Introduction: Peripheral neuropathy, characterized by nerve damage, often presents with symptoms like pain, tingling, and muscle weakness. However, in its subclinical form, these symptoms may be subtle or absent, making early detection challenging. This is particularly concerning in patients with autoimmune connective tissue disorders (ACTDs), where the immune system attacks the body's tissues, potentially leading to nerve damage. Early identification and management are crucial to prevent the progression from subclinical to clinical neuropathy, which can significantly impair quality of life.

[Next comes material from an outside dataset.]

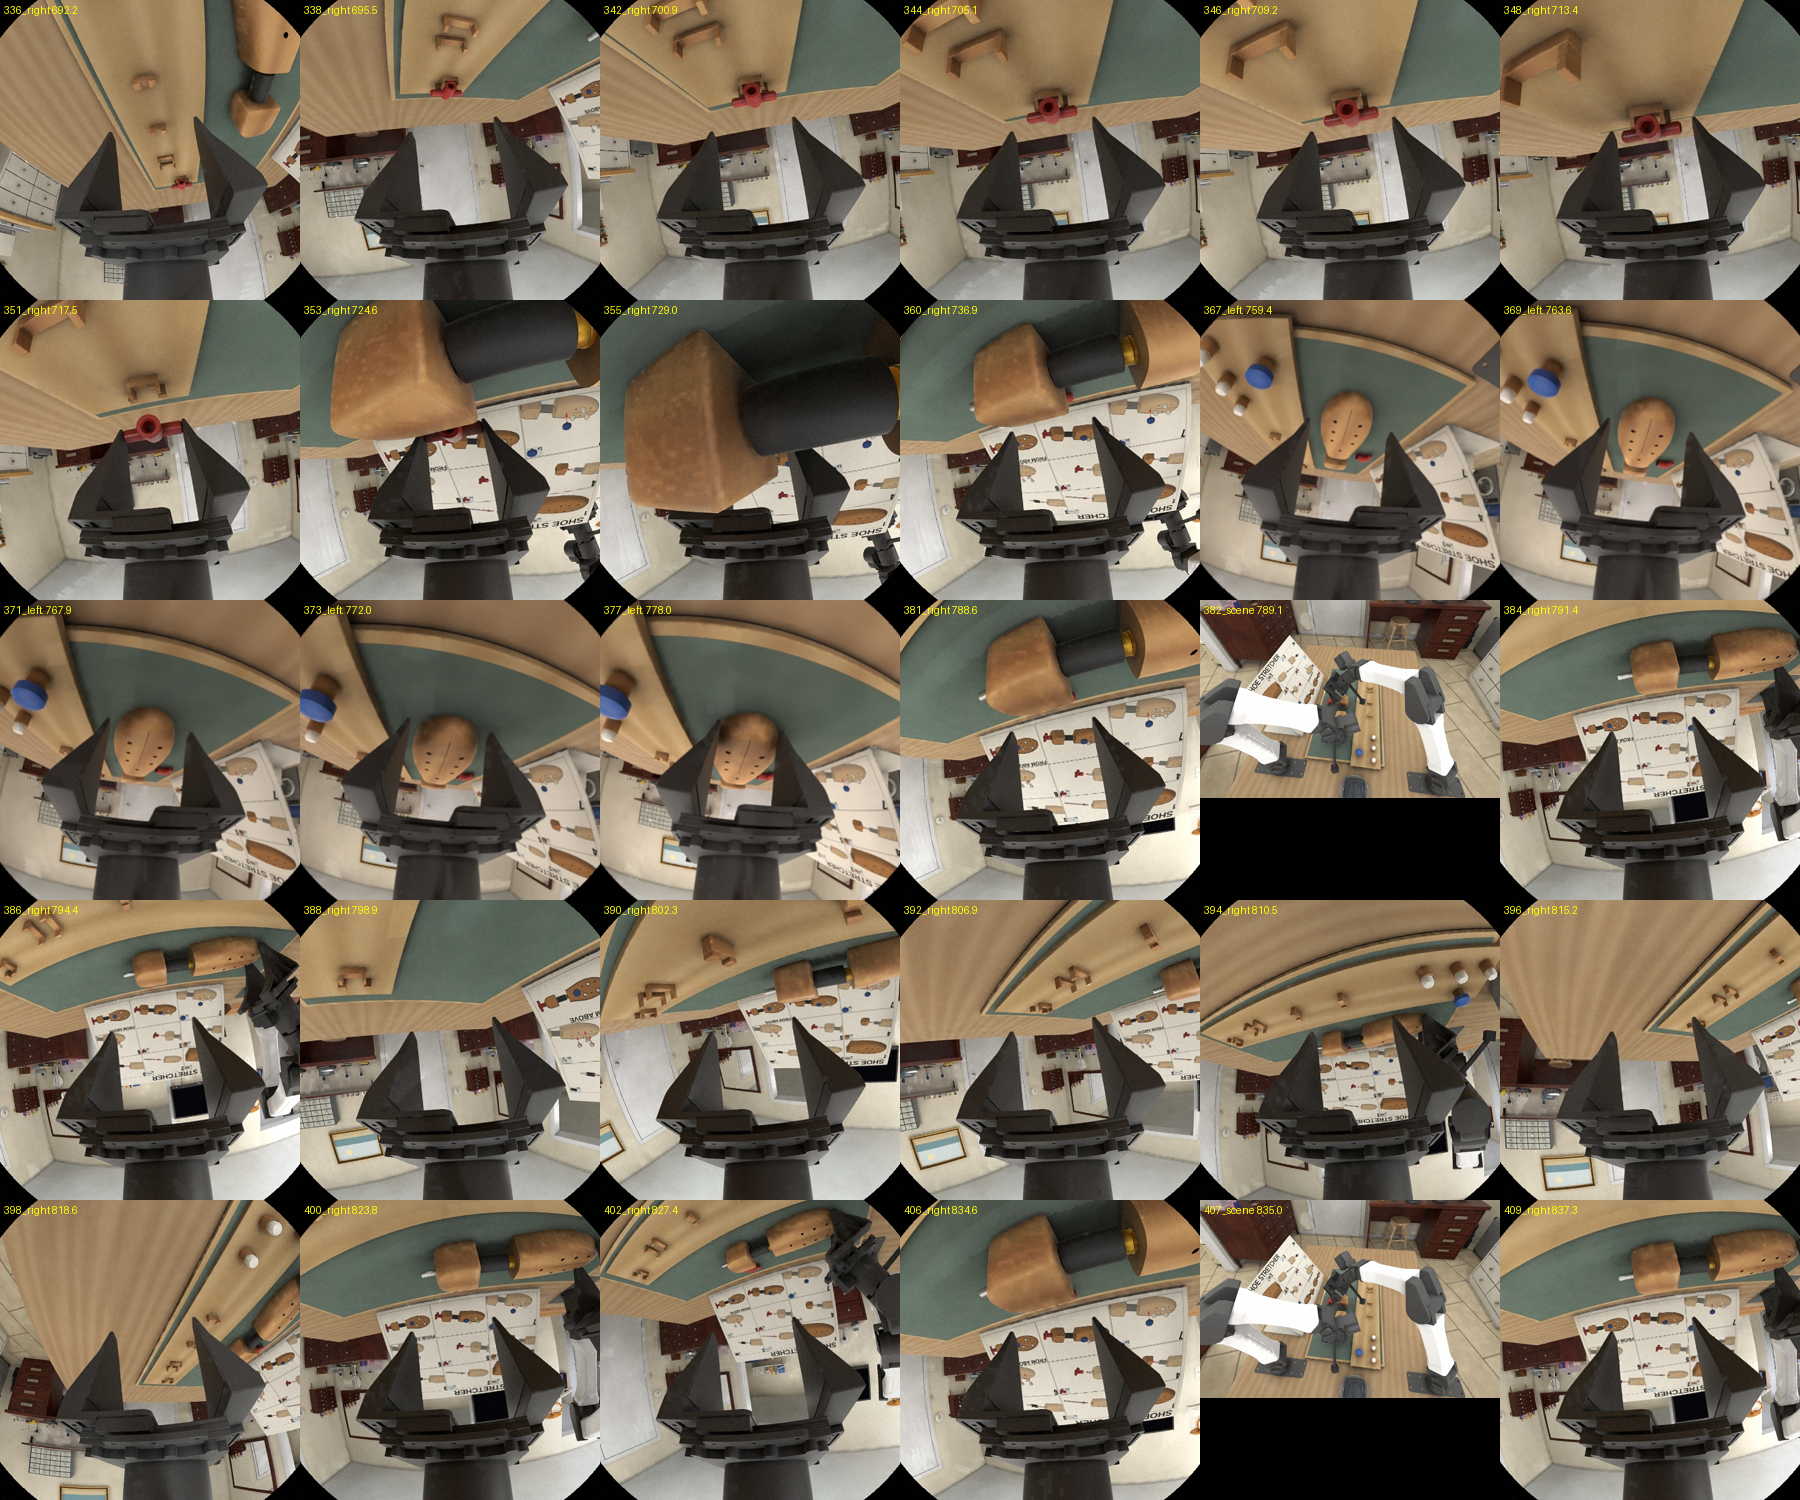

Materials and methods: This prospective cross-sectional study involved 100 patients with ACTDs of three or more years' duration, conducted at Saveetha Medical College over 15 months. Nerve conduction studies (NCS) were performed on bilateral ulnar, radial, sural, peroneal, and tibial nerves.
Results: Peripheral neuropathy was present in 18 (18%) of the study participants. Carpal tunnel syndrome was the most prevalent type, affecting 10 (55.56%) of those with neuropathy. Significant differences were found in the left peroneal motor nerve (p = 0.003) and right tibial nerve (p = 0.03) conduction times. Additionally, significant associations were observed between rheumatoid factor positivity (p = 0.011), anti-cyclic citrullinated peptide (anti-CCP) antibody status (p = 0.032), and the presence of peripheral neuropathy.
Conclusion: This study underscores the importance of early detection and intervention for peripheral neuropathy in patients with ACTDs. The study's findings align with existing literature, suggesting that a substantial proportion of patients with ACTDs are at risk for peripheral neuropathy, particularly in older patients and those with specific autoimmune markers. Regular NCS assessments are recommended to identify at-risk individuals, potentially mitigating the progression of neuropathy and improving patient outcomes. Future research should include larger, more diverse populations and longitudinal studies to further validate these findings.
Keywords: early detection; incidence; positive association; risk factors in ctds; subclinical neuropathy.